Dáil debates

Wednesday, 16 January 2013

Topical Issue Debate

Northern Ireland Issues

3:20 pm

Photo of Micheál MartinMicheál Martin (Cork South Central, Fianna Fail) | Oireachtas source

At the heart of the shocking violence that has spilled across the streets in Belfast in the past six weeks and the economic damage it has wrought is a profound problem with how politics works in Northern Ireland. If politics is not clearly about the bread and butter issues of making people's quality of life better, it will all too quickly revert to being all about flags, emblems and parades and the bleak chronicle of flashpoints that have defined public life in Northern Ireland for too many people for far too long.

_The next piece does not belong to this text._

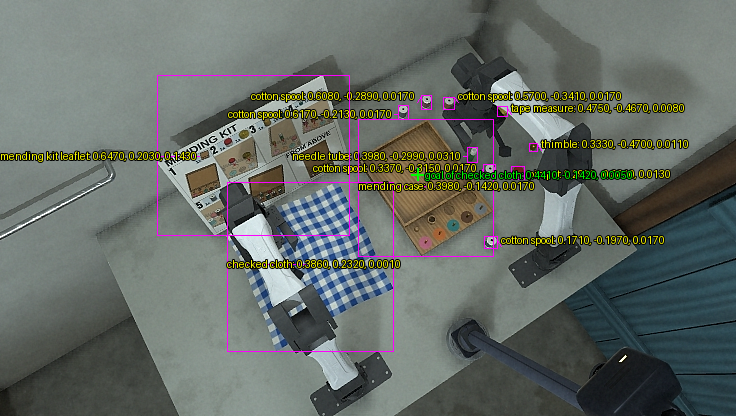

My critique is based on a deeply held belief that the Executive can and must work for ordinary citizens. It is the belief that the peace process was supposed to be much more than just an absence of violence. If the Executive is not making real progress in tackling head-on the challenges people in the North face on a daily basis, we cannot be surprised when a section of society unleashes chaos and brings a city to a standstill. I condemn unequivocally and unreservedly what has happened in terms of the disturbances and the impact they have had on business, jobs and the quality of life of people.

Some have dismissed the riots as just a Unionist problem. I think that is a mistake because those of us who want to advance republican politics know what the peace process must deliver for all communities. It is also a mistake because disregard for the rule of law is not simply confined to angry thugs in east Belfast. As recently as November, for example, we watched as Sinn Féin's justice spokesperson led 300 protesters on a picket of PSNI headquarters in east Belfast.